Testo: Le mie cicatrici
di Elia

Tanto tempo fa, il filosofo Socrate disse: "Io so di non sapere." e questa frase vale per tutte le persone, di ogni età
Be, a diciassette anni posso affermare di saper per certo una cosa... Nella vita si proverà sempre dolore.
Parlo del dolore psicologico, il peggiore. Quello che provoca un ematoma nella mente che chissà quando riuscirà a guarire.
O il dolore per amici falsi acui avrei dato la vita, ma che invece mi girarono le spalle. E il dilemma di decidere se sia giusto perdonarli, credendo che a volte il lupo possa perdere il vizio e non solo il pelo.
O la disperazione per non essere compreso dalle persone, l'ignoranza nel non provare a mettersi nei panni degli altri, consapevole di poter dare molto più di quanto io pensi. Ma ancora troppo debole per dimostrarlo.
Il dolore a causa della morte di una persona cara, la cui mancanza ha creato un vuoto incolmabile. Cosciente nel momento in cui piango, che quella morte non mi ha portato via solo una persona. Ma anche quei ricordi che tenevo stretti e che ora vorrei donare, insieme alla mia vita, a lei.
O ancora la sofferenza per delle figure di riferimento diverse da quelle che desideravo. E la speranza inutile di riuscire a cambiarle.
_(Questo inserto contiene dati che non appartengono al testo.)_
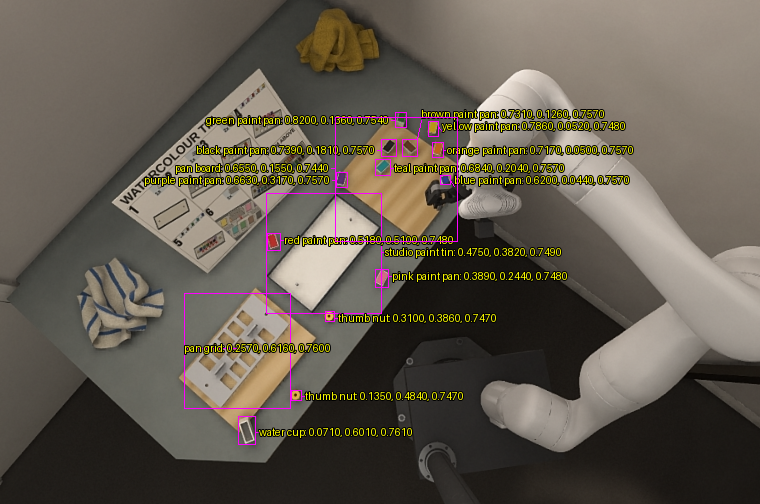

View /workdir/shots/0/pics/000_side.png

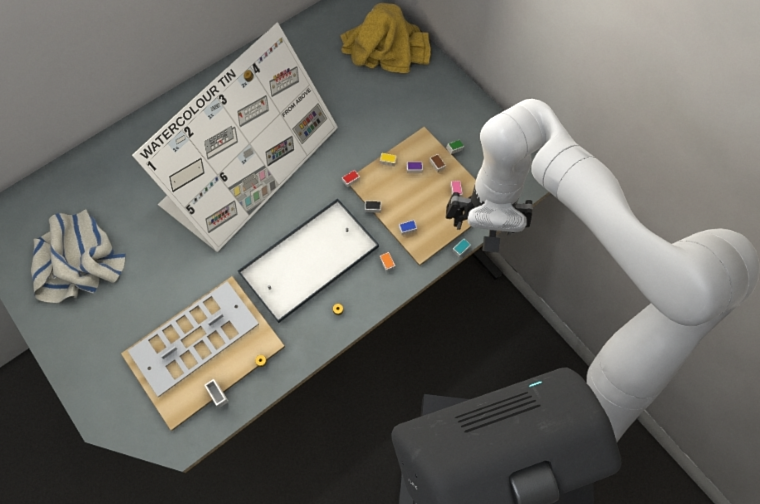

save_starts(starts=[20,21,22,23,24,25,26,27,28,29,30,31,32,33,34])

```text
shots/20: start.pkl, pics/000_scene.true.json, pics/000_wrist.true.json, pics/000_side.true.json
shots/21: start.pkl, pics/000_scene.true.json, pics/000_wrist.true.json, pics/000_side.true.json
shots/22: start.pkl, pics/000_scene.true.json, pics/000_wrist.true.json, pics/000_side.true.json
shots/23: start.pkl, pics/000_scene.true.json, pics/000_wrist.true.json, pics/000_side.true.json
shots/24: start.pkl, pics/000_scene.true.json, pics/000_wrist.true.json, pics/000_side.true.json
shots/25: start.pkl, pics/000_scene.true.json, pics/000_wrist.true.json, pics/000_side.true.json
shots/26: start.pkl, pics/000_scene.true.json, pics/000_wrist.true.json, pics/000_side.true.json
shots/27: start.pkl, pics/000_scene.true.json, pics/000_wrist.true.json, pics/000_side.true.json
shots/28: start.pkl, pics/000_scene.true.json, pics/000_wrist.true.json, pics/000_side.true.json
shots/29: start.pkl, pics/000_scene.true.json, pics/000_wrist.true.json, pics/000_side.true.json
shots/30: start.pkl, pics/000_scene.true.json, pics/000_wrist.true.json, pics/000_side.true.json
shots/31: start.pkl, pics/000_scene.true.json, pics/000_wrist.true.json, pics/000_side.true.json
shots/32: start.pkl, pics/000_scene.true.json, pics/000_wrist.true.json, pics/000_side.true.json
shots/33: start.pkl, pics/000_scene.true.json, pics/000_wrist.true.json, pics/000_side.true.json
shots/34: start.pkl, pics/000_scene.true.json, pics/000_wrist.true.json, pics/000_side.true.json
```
La consapevolezza di morire dentro, se non provassi a realizzare i miei sogni. Perché ogni volta che cado schiavo del sistema, perdo minuti preziosi. Come se anche uno solo contasse poco.
Ovviamente è impossibile eliminare completamente il dolore. Ma con che coraggio lo si può infliggere.
Perché tutto ciò piano piano affievolisce la mia voglia di vivere, rendendomi più insicuro e chiuso in me stesso. Fin quando arriverà il momento in cui dovrò decidere se essere come gli altri e provocare lo stesso dolore che sto subendo, oppure perdere per sempre, togliendomi il dono più prezioso al mondo... La vita.
O invece ribellarmi, fregarmene, prendermi quello che mi spetta, senza il timore di essere troppo buono, come se fosse un difetto e avere il coraggio di essere me stesso. So che è la scelta migliore, l'unica soluzione.
Allora combatti i tuoi dolori, eliminali. Non sanno chi hanno davanti, chi sei, di cosa sei capace.
Vivi la vita che inutilmente cercano di impedirti di vivere. E no, non mi ritengo più intelligente di Socrate.